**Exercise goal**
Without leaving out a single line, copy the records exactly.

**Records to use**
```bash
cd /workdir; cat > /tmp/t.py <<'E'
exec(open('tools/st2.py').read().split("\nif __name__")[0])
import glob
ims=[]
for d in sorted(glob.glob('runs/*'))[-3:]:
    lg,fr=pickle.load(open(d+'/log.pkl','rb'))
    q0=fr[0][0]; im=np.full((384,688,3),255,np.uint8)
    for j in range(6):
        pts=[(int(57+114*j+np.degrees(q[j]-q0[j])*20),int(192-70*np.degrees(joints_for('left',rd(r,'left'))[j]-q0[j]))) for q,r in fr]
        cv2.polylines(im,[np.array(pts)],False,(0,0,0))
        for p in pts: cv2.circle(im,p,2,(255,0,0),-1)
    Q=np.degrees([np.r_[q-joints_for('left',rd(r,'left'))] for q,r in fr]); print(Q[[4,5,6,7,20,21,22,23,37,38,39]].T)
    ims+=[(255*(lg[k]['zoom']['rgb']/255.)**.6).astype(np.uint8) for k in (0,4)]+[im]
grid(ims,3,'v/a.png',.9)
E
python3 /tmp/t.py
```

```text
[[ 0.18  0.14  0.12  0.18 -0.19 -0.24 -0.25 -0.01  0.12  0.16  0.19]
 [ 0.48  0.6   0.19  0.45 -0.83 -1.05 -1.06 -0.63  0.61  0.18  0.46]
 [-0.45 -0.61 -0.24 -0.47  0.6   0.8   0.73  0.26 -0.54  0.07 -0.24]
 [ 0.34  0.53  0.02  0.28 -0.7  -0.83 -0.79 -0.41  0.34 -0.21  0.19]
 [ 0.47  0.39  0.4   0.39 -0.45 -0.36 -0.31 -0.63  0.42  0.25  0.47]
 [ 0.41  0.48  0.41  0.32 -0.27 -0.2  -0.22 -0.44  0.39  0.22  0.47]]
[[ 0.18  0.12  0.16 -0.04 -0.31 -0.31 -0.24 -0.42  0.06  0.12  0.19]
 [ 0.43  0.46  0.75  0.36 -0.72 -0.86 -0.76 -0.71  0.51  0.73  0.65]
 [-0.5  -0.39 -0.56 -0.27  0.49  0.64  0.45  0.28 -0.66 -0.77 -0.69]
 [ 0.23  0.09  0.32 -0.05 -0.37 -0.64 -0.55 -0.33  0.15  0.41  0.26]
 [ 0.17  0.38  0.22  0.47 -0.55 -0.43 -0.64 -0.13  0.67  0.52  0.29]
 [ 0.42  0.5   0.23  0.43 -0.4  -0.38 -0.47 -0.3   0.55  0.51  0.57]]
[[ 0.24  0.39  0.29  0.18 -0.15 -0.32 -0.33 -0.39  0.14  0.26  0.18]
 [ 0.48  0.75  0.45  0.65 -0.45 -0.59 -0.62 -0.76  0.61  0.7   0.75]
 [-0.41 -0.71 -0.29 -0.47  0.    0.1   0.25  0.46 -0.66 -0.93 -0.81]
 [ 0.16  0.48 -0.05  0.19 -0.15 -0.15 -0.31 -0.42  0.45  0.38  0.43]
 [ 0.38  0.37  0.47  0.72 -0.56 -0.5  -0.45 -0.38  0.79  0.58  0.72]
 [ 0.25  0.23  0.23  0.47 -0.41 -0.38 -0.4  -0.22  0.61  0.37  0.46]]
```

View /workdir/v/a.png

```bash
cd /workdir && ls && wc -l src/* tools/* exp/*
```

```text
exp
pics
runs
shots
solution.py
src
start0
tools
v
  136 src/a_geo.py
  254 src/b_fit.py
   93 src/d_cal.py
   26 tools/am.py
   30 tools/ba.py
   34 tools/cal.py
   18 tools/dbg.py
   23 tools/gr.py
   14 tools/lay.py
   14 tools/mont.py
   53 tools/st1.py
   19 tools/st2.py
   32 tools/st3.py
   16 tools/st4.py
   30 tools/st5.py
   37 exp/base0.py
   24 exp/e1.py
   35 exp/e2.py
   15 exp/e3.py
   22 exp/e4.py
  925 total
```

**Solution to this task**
```bash
cd /workdir; cat > /tmp/t.py <<'E'
exec(open('tools/st2.py').read().split("\nif __name__")[0])
import glob
ims=[]
for d in sorted(glob.glob('runs/*'))[-3:]:
    lg,fr=pickle.load(open(d+'/log.pkl','rb'))
    q0=fr[0][0]; im=np.full((384,688,3),255,np.uint8)
    for j in range(6):
        pts=[(int(57+114*j+np.degrees(q[j]-q0[j])*20),int(192-70*np.degrees(joints_for('left',rd(r,'left'))[j]-q0[j]))) for q,r in fr]
        cv2.polylines(im,[np.array(pts)],False,(0,0,0))
        for p in pts: cv2.circle(im,p,2,(255,0,0),-1)
    Q=np.degrees([np.r_[q-joints_for('left',rd(r,'left'))] for q,r in fr]); print(Q[[4,5,6,7,20,21,22,23,37,38,39]].T)
    ims+=[(255*(lg[k]['zoom']['rgb']/255.)**.6).astype(np.uint8) for k in (0,4)]+[im]
grid(ims,3,'v/a.png',.9)
E
python3 /tmp/t.py
```

```text
[[ 0.18  0.14  0.12  0.18 -0.19 -0.24 -0.25 -0.01  0.12  0.16  0.19]
 [ 0.48  0.6   0.19  0.45 -0.83 -1.05 -1.06 -0.63  0.61  0.18  0.46]
 [-0.45 -0.61 -0.24 -0.47  0.6   0.8   0.73  0.26 -0.54  0.07 -0.24]
 [ 0.34  0.53  0.02  0.28 -0.7  -0.83 -0.79 -0.41  0.34 -0.21  0.19]
 [ 0.47  0.39  0.4   0.39 -0.45 -0.36 -0.31 -0.63  0.42  0.25  0.47]
 [ 0.41  0.48  0.41  0.32 -0.27 -0.2  -0.22 -0.44  0.39  0.22  0.47]]
[[ 0.18  0.12  0.16 -0.04 -0.31 -0.31 -0.24 -0.42  0.06  0.12  0.19]
 [ 0.43  0.46  0.75  0.36 -0.72 -0.86 -0.76 -0.71  0.51  0.73  0.65]
 [-0.5  -0.39 -0.56 -0.27  0.49  0.64  0.45  0.28 -0.66 -0.77 -0.69]
 [ 0.23  0.09  0.32 -0.05 -0.37 -0.64 -0.55 -0.33  0.15  0.41  0.26]
 [ 0.17  0.38  0.22  0.47 -0.55 -0.43 -0.64 -0.13  0.67  0.52  0.29]
 [ 0.42  0.5   0.23  0.43 -0.4  -0.38 -0.47 -0.3   0.55  0.51  0.57]]
[[ 0.24  0.39  0.29  0.18 -0.15 -0.32 -0.33 -0.39  0.14  0.26  0.18]
 [ 0.48  0.75  0.45  0.65 -0.45 -0.59 -0.62 -0.76  0.61  0.7   0.75]
 [-0.41 -0.71 -0.29 -0.47  0.    0.1   0.25  0.46 -0.66 -0.93 -0.81]
 [ 0.16  0.48 -0.05  0.19 -0.15 -0.15 -0.31 -0.42  0.45  0.38  0.43]
 [ 0.38  0.37  0.47  0.72 -0.56 -0.5  -0.45 -0.38  0.79  0.58  0.72]
 [ 0.25  0.23  0.23  0.47 -0.41 -0.38 -0.4  -0.22  0.61  0.37  0.46]]
```

View /workdir/v/a.png

```bash
cd /workdir && ls && wc -l src/* tools/* exp/*
```

```text
exp
pics
runs
shots
solution.py
src
start0
tools
v
  136 src/a_geo.py
  254 src/b_fit.py
   93 src/d_cal.py
   26 tools/am.py
   30 tools/ba.py
   34 tools/cal.py
   18 tools/dbg.py
   23 tools/gr.py
   14 tools/lay.py
   14 tools/mont.py
   53 tools/st1.py
   19 tools/st2.py
   32 tools/st3.py
   16 tools/st4.py
   30 tools/st5.py
   37 exp/base0.py
   24 exp/e1.py
   35 exp/e2.py
   15 exp/e3.py
   22 exp/e4.py
  925 total
```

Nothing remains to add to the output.